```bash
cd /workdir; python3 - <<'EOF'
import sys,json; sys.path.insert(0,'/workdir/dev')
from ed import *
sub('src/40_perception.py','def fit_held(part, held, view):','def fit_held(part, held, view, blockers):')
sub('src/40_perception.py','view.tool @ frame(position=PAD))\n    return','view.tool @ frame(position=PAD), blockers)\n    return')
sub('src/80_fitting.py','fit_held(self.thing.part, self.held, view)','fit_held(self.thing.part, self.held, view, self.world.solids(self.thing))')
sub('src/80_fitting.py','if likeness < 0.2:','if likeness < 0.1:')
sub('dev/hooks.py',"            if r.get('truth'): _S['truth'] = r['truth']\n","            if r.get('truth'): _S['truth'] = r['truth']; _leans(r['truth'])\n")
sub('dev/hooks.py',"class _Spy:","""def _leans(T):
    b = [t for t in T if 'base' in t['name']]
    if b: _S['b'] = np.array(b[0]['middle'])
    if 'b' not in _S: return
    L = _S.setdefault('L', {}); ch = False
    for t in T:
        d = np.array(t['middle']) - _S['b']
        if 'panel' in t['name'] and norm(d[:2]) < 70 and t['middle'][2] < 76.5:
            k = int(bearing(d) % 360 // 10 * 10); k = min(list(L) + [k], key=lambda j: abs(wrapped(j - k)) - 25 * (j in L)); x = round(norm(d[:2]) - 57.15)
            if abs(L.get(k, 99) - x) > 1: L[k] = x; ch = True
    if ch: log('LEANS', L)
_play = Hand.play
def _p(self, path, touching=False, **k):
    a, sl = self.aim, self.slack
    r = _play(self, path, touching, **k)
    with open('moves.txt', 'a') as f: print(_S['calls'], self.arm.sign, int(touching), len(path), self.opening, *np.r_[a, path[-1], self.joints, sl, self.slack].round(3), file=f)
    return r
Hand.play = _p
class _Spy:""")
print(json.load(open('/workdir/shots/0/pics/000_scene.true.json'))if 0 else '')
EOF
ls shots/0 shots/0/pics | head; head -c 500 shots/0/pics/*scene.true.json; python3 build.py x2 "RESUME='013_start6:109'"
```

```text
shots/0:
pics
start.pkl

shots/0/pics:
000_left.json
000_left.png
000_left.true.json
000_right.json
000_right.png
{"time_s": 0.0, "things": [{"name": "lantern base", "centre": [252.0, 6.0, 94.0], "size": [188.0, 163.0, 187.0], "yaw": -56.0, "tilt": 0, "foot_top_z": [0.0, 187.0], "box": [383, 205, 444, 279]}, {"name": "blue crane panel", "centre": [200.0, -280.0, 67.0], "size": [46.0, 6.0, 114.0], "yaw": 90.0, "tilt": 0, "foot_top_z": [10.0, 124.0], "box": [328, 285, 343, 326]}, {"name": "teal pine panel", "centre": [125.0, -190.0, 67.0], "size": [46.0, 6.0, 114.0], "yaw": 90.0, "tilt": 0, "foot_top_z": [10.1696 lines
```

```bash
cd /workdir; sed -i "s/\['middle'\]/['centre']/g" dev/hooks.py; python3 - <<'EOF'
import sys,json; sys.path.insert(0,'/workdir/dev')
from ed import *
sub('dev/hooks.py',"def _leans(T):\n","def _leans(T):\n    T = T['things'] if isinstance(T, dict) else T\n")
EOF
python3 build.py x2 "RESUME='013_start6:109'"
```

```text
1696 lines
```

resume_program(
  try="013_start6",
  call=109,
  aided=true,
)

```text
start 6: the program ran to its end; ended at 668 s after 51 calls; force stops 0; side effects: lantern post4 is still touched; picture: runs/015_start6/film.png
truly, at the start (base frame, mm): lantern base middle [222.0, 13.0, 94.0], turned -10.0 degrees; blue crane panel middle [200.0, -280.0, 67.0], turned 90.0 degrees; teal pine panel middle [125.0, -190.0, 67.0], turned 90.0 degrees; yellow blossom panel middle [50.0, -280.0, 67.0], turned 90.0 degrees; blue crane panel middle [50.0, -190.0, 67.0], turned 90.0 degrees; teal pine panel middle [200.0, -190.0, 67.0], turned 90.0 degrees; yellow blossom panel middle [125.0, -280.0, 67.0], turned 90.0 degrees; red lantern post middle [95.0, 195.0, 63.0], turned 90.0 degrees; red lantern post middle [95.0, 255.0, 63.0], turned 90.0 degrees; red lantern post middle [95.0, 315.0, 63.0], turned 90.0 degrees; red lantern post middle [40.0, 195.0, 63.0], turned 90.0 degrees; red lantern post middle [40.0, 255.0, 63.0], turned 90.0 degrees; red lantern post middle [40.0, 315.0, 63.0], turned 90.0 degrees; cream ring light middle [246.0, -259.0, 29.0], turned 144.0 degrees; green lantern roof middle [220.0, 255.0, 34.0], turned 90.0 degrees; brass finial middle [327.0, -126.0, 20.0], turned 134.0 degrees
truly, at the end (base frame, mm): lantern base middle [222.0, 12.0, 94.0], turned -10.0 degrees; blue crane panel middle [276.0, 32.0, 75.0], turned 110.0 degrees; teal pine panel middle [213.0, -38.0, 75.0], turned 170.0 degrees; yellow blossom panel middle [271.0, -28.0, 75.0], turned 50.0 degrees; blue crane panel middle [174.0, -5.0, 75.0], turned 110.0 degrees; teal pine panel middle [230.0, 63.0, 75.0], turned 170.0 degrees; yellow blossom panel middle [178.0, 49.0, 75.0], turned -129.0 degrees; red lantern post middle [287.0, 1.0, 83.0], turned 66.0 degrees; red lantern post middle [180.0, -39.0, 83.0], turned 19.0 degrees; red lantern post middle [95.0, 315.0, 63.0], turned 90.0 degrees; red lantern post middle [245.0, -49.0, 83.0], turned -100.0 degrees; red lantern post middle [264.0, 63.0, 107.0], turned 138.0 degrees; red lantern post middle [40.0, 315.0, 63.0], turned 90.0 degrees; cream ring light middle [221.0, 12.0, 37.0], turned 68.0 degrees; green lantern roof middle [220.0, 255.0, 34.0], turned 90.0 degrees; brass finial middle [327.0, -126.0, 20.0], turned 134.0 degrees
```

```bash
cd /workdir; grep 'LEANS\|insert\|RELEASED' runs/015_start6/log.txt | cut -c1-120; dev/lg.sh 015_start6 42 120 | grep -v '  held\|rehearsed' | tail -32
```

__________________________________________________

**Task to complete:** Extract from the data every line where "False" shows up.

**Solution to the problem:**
    L = _S.setdefault('L', {}); ch = False
def _p(self, path, touching=False, **k):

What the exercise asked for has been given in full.